By default, multiprocessing uses fork() without exec() on POSIX. For a variety of reasons this can lead to inconsistent state in subprocesses: module-level globals are copied, which can mess up logging, threads don't survive fork(), etc..

The end results vary, but quite often are silent lockups.

In real world usage, this results in users getting mysterious hangs they do not have the knowledge to debug.

The fix for these people is to use "spawn" by default, which is the default on Windows.

Just a small sample:

  1. Today I talked to a scientist who spent two weeks stuck, until she found my article on the subject (https://codewithoutrules.com/2018/09/04/python-multiprocessing/). Basically multiprocessing locked up, doing nothing forever.
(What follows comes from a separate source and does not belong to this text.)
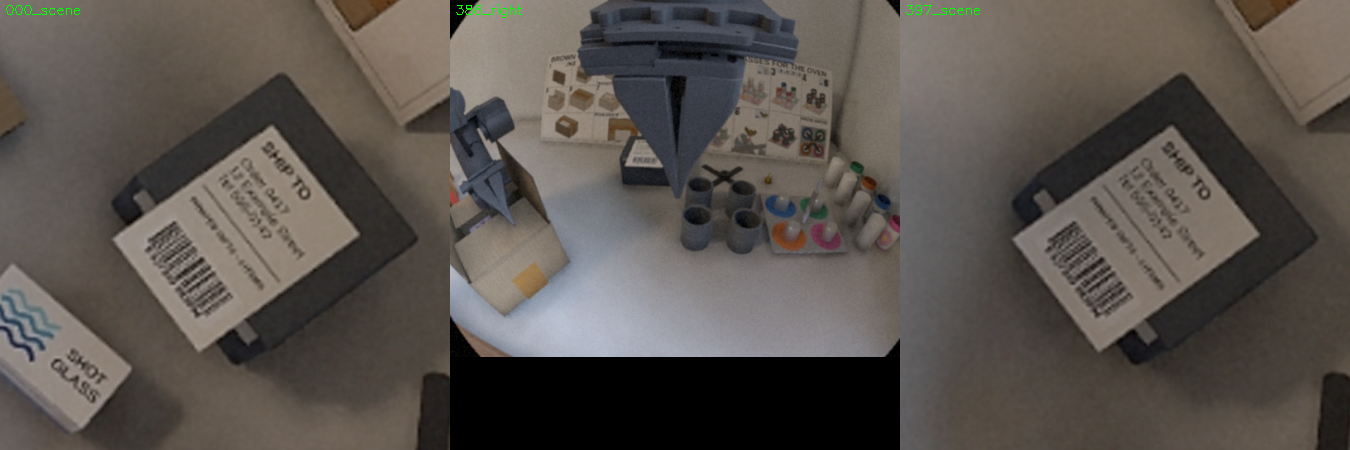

Switching to "spawn" fixed it.
  2. Default multiprocessing context is broken and should never be used dask/dask#3759 (comment) is someone who had issues fixed by "spawn".
  3. matmul operator @ can freeze / hang when used with default python multiprocessing using fork context instead of spawn numpy/numpy#15973 is a NumPy issue which apparently impacted scikit-learn.

I suggest changing the default on POSIX to match Windows.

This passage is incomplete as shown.